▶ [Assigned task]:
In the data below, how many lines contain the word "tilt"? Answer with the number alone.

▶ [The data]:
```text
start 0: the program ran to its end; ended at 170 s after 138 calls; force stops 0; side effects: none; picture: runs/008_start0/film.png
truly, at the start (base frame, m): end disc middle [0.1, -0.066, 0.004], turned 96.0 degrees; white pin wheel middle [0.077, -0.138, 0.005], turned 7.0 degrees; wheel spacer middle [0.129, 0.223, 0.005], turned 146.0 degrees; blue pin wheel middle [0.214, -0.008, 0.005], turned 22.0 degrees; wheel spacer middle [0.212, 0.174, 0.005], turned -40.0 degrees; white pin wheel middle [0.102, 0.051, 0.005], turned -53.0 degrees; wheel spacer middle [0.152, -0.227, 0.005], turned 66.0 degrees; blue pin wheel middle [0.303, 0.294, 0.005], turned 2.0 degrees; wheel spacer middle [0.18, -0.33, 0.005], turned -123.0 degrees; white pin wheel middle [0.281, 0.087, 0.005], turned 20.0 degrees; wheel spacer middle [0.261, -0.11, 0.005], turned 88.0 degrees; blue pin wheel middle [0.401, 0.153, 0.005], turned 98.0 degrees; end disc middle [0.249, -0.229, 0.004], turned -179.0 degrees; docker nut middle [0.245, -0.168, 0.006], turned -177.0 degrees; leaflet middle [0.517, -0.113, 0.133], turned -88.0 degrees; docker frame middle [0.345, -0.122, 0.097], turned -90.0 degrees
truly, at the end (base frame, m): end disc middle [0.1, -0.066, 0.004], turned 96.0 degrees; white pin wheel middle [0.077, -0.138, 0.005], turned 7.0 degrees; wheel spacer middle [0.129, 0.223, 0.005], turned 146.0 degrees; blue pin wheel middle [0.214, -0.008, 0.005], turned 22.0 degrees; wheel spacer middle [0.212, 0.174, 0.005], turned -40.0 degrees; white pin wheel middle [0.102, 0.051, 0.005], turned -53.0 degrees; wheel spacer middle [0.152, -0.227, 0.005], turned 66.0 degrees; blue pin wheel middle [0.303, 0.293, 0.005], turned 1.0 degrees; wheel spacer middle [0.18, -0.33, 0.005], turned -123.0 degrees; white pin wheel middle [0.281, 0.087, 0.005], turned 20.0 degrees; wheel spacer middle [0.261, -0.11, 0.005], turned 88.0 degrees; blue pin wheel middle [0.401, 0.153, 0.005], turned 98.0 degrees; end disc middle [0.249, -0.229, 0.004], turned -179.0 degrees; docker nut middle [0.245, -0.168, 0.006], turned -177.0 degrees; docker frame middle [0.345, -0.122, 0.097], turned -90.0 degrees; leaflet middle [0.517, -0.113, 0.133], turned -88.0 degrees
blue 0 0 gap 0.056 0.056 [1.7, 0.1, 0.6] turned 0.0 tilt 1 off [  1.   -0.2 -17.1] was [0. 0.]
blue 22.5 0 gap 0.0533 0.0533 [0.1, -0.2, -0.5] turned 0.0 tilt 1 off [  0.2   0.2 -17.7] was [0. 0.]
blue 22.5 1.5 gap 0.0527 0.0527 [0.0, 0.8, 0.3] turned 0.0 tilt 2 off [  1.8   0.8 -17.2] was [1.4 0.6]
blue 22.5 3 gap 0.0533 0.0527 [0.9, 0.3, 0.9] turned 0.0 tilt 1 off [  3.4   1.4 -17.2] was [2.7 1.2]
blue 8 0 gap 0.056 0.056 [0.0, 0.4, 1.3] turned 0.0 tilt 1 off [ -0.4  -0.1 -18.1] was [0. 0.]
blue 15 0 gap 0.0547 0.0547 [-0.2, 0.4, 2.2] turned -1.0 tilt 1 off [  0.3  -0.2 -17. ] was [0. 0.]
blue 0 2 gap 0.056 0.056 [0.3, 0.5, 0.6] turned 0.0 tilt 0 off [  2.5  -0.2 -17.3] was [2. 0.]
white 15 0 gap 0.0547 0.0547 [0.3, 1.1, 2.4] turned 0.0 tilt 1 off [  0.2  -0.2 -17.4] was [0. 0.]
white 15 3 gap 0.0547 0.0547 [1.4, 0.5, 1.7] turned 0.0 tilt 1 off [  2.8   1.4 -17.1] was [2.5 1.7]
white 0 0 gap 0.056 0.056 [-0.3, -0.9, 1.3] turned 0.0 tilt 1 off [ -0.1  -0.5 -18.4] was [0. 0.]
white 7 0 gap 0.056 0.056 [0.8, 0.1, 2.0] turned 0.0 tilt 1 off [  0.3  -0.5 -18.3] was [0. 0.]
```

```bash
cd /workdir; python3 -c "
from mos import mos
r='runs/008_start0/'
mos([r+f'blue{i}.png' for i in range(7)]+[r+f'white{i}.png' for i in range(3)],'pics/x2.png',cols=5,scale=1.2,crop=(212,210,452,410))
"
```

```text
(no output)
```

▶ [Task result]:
11